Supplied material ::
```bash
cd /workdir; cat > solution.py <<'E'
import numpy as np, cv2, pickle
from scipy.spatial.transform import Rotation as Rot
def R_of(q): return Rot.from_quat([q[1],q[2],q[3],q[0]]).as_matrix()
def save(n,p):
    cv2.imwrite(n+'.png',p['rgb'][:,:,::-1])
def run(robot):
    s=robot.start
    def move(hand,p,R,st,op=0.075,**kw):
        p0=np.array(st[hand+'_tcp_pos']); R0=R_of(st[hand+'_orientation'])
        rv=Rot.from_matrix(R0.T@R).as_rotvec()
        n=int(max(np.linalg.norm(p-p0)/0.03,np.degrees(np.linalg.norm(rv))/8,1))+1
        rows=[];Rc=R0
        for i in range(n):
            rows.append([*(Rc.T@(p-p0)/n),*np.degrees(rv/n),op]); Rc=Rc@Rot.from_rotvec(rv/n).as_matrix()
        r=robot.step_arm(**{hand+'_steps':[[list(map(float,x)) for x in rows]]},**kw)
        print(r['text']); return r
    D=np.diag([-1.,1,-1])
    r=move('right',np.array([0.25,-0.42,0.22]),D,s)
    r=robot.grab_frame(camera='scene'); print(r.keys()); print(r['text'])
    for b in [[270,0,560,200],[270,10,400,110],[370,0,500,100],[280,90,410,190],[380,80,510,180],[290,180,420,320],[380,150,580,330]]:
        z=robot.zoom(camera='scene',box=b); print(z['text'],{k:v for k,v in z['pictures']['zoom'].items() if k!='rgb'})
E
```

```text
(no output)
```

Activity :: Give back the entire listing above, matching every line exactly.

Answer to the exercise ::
```bash
cd /workdir; cat > solution.py <<'E'
import numpy as np, cv2, pickle
from scipy.spatial.transform import Rotation as Rot
def R_of(q): return Rot.from_quat([q[1],q[2],q[3],q[0]]).as_matrix()
def save(n,p):
    cv2.imwrite(n+'.png',p['rgb'][:,:,::-1])
def run(robot):
    s=robot.start
    def move(hand,p,R,st,op=0.075,**kw):
        p0=np.array(st[hand+'_tcp_pos']); R0=R_of(st[hand+'_orientation'])
        rv=Rot.from_matrix(R0.T@R).as_rotvec()
        n=int(max(np.linalg.norm(p-p0)/0.03,np.degrees(np.linalg.norm(rv))/8,1))+1
        rows=[];Rc=R0
        for i in range(n):
            rows.append([*(Rc.T@(p-p0)/n),*np.degrees(rv/n),op]); Rc=Rc@Rot.from_rotvec(rv/n).as_matrix()
        r=robot.step_arm(**{hand+'_steps':[[list(map(float,x)) for x in rows]]},**kw)
        print(r['text']); return r
    D=np.diag([-1.,1,-1])
    r=move('right',np.array([0.25,-0.42,0.22]),D,s)
    r=robot.grab_frame(camera='scene'); print(r.keys()); print(r['text'])
    for b in [[270,0,560,200],[270,10,400,110],[370,0,500,100],[280,90,410,190],[380,80,510,180],[290,180,420,320],[380,150,580,330]]:
        z=robot.zoom(camera='scene',box=b); print(z['text'],{k:v for k,v in z['pictures']['zoom'].items() if k!='rgb'})
E
```

```text
(no output)
```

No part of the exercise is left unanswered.